Its funny, 'cause its true.

Seriously - if you want a deep intuitive understanding of orbial mechanics, drop a weekend or two into the kerbal space program.

Cheddite Cheese is of course correct - I look at it this way - there is no free lunch in physics - if it took a _lot_ of energy to acheive an orbit, it will take lot lot of energy to de-orbit it.

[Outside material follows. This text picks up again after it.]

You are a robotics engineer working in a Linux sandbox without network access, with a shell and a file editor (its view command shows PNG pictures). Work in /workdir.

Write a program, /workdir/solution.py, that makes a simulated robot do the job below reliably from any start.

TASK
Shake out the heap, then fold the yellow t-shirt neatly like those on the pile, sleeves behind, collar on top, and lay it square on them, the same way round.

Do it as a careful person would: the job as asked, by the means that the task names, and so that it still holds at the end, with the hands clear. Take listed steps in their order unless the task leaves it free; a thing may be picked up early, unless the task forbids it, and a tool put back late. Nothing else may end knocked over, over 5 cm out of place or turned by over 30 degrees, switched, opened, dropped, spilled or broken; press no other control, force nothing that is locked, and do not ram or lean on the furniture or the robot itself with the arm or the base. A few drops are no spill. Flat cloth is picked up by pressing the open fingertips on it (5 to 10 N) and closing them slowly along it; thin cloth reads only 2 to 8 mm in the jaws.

Throwing something away from an orbiting object will put a very very little wobble in its orbit.

When you throw your thing at the earth from the ISS - think about the _whole_ orbit - at the moment you throw the object, it will still be travelling horizontally at the same speed it was before - but vertically, it will be travelling toward the earth at 1 meter per second faster.

Now 1/4 of an orbit later - the object still has that same 1 meter per second speed in the direction you threw it - but now, because its travelled 1/4 of the way round - that extra speed is now horizonal - your object is orbiting faster !

Another 1/4 of an orbit, and your object is now moving vertically away from the earth at 1 meter per second faster than it would have otherwise been - but the horizontal speed would be the same as just before you threw it.

..another 1/4 - and its orbiting slower.

Kerbal Space Program. Its grouse.

blogfast25 - 22-5-2015 at 18:45

Quote: Originally posted by ahill  
Cheddite Cheese is of course correct - I look at it this way - there is no free lunch in physics - if it took a _lot_ of energy to acheive an orbit, it will take lot lot of energy to de-orbit it.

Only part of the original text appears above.